This article out of Harvard looks at the trend of students being increasingly bored as they progress with their schooling, as they get older they are less engaged. It attributes this mainly to how these students are being taught, commenting that there are ways to engage kids with little excuse not to.

We know in the age of inquiry and design thinking that there are meaningful ways to plan out and execute schemes of work to tackle lack of student engagement. Although despite this, and no matter what we do, there are always going to be students that are bored, period. It is nature. It is human. And to be frankly honest, it is good.

Bored youth have changed the way music sounds, changed the way art is created, changed the way we speak, changed social customs, changed how we interact with technology and the world. Boredom propels us forward.

Ok, I better stop here and say I am not advocating a force fed style education. No, I believe in inquiry and engagement, as a performing arts specialist I would be somewhat hypocritical, and a lousy teacher! But what we have to acknowledge is that some students will always be bored if not in your class, somebody else’s.

This monotonous activity called school that they endure provides opportunity for the mind to wander, abstracting thought and making meaningful connections. It will spur them to connect with other like minded individuals. While the students that are engaged will hopefully be being led through processes to find connections and abstract thinking activities as well but the results will be different.

Maybe it is possible to engage all and still provide the rebellious artistic output that characterises certain genres and generations. Although, I find it hard to picture learning environments with 100% captivated attention leading to powerfully music about disenfranchised youth who are misunderstood.

Boredom has its place. Boredom is a breeding ground for creative exploration.

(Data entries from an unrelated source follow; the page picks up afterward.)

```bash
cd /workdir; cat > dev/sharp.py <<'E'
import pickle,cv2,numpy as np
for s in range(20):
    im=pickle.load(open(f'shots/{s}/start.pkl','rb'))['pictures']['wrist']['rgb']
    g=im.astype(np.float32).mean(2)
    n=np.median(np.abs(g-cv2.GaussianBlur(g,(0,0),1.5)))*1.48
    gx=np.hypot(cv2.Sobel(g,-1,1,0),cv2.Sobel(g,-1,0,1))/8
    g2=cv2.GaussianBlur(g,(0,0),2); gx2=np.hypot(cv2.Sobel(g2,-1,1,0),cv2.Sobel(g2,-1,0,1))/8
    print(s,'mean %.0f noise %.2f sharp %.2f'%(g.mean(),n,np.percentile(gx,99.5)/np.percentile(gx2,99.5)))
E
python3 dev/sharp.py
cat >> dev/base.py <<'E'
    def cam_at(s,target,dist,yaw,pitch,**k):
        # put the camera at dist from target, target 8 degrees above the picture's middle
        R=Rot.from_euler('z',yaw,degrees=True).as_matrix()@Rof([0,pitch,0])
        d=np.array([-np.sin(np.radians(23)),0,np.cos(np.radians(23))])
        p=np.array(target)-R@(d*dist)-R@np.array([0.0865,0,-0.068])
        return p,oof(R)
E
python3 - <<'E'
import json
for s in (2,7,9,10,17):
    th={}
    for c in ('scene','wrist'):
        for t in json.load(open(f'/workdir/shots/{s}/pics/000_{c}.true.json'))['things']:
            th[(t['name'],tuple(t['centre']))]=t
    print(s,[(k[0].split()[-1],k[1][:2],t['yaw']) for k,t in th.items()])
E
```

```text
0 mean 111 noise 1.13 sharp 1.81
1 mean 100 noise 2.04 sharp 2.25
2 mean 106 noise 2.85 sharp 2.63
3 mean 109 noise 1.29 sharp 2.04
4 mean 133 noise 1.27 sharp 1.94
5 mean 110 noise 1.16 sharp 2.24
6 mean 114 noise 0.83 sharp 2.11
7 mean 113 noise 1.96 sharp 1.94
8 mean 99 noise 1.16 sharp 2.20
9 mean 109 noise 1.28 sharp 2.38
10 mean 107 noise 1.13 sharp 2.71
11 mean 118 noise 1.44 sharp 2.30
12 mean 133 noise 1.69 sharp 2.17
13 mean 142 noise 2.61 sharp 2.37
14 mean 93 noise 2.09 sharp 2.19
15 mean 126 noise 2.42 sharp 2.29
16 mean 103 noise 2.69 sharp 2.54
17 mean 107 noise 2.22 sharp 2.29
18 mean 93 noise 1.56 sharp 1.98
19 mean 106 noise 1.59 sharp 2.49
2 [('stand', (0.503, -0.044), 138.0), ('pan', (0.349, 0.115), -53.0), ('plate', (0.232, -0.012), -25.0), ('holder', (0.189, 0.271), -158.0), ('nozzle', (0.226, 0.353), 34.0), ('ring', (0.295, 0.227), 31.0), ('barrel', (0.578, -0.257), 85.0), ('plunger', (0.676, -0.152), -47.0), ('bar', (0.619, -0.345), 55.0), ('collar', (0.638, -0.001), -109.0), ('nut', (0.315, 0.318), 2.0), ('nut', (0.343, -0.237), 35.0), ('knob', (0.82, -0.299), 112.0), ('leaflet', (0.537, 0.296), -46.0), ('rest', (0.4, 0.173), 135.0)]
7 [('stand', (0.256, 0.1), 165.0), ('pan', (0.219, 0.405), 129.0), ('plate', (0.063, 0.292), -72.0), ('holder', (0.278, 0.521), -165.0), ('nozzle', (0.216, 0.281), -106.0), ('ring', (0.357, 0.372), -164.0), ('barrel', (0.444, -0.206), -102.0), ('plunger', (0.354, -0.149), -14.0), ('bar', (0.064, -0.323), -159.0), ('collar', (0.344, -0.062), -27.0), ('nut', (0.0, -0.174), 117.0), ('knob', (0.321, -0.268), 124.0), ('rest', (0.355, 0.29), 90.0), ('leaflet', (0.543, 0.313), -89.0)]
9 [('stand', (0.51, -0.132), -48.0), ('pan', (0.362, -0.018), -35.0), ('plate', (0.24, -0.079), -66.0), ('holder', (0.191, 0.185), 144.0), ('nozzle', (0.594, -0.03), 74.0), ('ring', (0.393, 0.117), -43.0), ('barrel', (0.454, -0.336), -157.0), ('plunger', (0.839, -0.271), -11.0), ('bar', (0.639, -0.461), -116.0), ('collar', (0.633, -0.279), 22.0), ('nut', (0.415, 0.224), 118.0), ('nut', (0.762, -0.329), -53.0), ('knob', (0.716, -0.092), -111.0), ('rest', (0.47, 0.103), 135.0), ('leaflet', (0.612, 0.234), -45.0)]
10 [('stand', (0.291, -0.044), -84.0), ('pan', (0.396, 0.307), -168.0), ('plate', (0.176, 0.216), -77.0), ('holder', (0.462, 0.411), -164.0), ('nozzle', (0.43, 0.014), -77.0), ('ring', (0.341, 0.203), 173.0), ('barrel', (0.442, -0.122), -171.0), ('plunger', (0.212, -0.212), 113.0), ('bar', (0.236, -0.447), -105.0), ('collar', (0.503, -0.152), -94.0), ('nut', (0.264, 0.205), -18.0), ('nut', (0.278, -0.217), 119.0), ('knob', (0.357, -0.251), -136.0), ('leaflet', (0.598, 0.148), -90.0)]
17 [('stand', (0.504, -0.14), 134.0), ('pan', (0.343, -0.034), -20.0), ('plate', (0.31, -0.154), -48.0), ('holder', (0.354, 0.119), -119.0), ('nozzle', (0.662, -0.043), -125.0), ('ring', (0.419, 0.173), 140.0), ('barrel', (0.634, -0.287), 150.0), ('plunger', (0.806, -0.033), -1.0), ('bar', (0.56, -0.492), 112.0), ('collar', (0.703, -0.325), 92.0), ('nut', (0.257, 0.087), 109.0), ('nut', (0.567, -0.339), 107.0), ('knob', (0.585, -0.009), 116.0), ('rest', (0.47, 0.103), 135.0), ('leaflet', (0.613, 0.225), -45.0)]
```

It’s is a launching pad for invention, reflection and inquisitiveness – because we look for ways to understand the world through our own eyes, and just entertain ourselves.

“A generation that cannot endure boredom will be a generation of little men, of men unduly divorced from the slow process of nature, of men in whom every vital impulse slowly withers as though they were cut flowers in a vase.” – Bertrand Russell (philosopher).

Let me reiterate, we should not be lazy and look to bore but we have to recognise that it is human condition. Some youth will always resent systems and authority. I just hope that boredom goes towards a positive outlet and if I can help direct it I will, but maybe I’m just getting in the way?